Ildikó LŐRINSZKY

Ildikó LŐRINSZKY, Romans du désir, désir du roman : l’interférence des projets flaubertiens de Madame Bovary à Salammbô > 279

 

1. Salammbô, la mal connue

Dans la série imposante des études récentes publiée par la critique flaubertienne, Salammbô apparaît comme une oeuvre peu fréquentée: à part quelques articles, les publications concernant le roman sont rares et, malheureusement, on ne dispose toujours pas de véritable édition critique du texte. Il faudrait sans doute s’interroger sur les raisons de cette curieuse marginalisation dont Salammbô est victime. Celle-ci peut s’expliquer, en partie, par l’étrangeté marquante de l’oeuvre qui dépasse constamment le cadre généralement fixé pour l’analyse. Depuis sa parution en 1862, le roman a été souvent confronté à des normes auxquelles il ne pouvait correspondre. Ces analyses faites souvent d’après des schémas préconçus et, surtout, difficilement applicables au roman, semblent altérer la véritable portée du texte: ainsi Salammbô sera-t-elle réduite à une reconstruction archéologique inauthentique, ou dénoncée comme un roman historique manqué. La plupart des comptes rendus contemporains et plusieurs études modernes témoignent d’ailleurs de la même hésitation quant à la définition du genre: comparée tantôt à l’épopée, tantôt à l’opéra, tantôt à un poème parnassien, qualifiée de «poème épique», de «roman-poème», voire même d’«imagination scientifique», Salammbô reste l’inconnue, l’étrangère fascinante et provoquante.

Il s’agit, certes, d’un texte difficile à aborder et qu’aucune analyse ne pourra jamais dénuer de son caractère énigmatique.
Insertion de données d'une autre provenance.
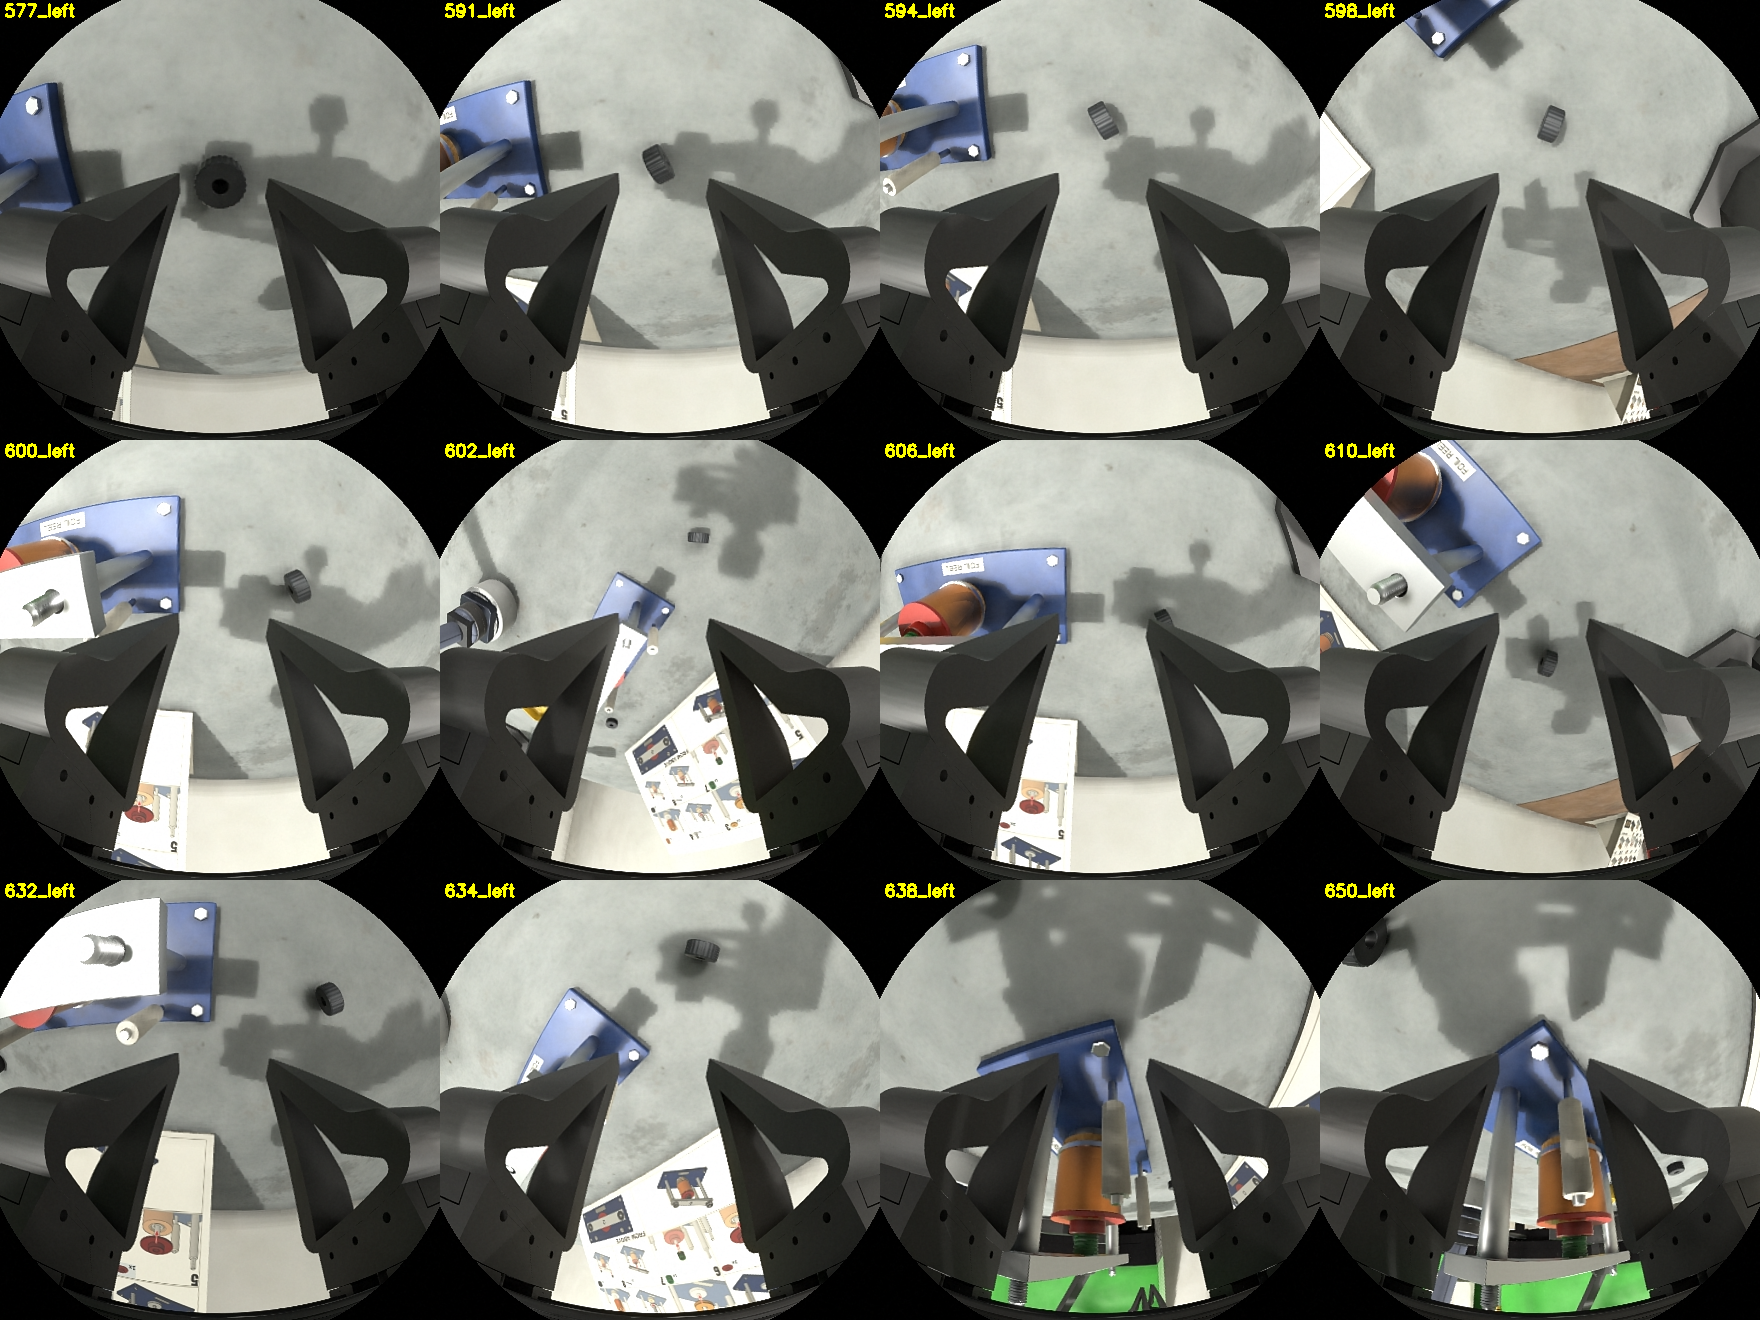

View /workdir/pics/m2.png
Cependant, cet effet quelque peu déroutant que produit le roman semble correspondre à l’intention originelle de Flaubert: ses formules destinées à mettre en évidence l’insolite de Salammbô restent peu explicites et gardent souvent une certaine opacité.

Pour mesurer dans toute son ampleur l’importance peut-être méconnue de ce texte dans le développement de l’esthétique flaubertienne, il faudrait préciser la place de Salammbô dans l’ensemble de l’oeuvre. Deuxième roman publié par l’auteur, projet réalisé après de longues années d’apprentissage, Salammbô constitue une sorte de pont entre les écrits de jeunesse et les oeuvres de la maturité. Par son sujet, il peut être rattaché aux premières tentatives littéraires de Flaubert adolescent, alors imprégné de romantisme. Il se présente en même temps comme un texte préparé de longue date, constituant une sorte de synthèse entre plusieurs idées d’oeuvres restées à l’état de projet. Par sa technique, Salammbô est destinée à répondre au nouveau défi que le romancier s’est fixé: après l’expérience de Madame Bovary, il s’agit de faire un roman moderne à l’antique, de procéder à une espèce de transposition qui se conformerait à sa nouvelle conception du roman.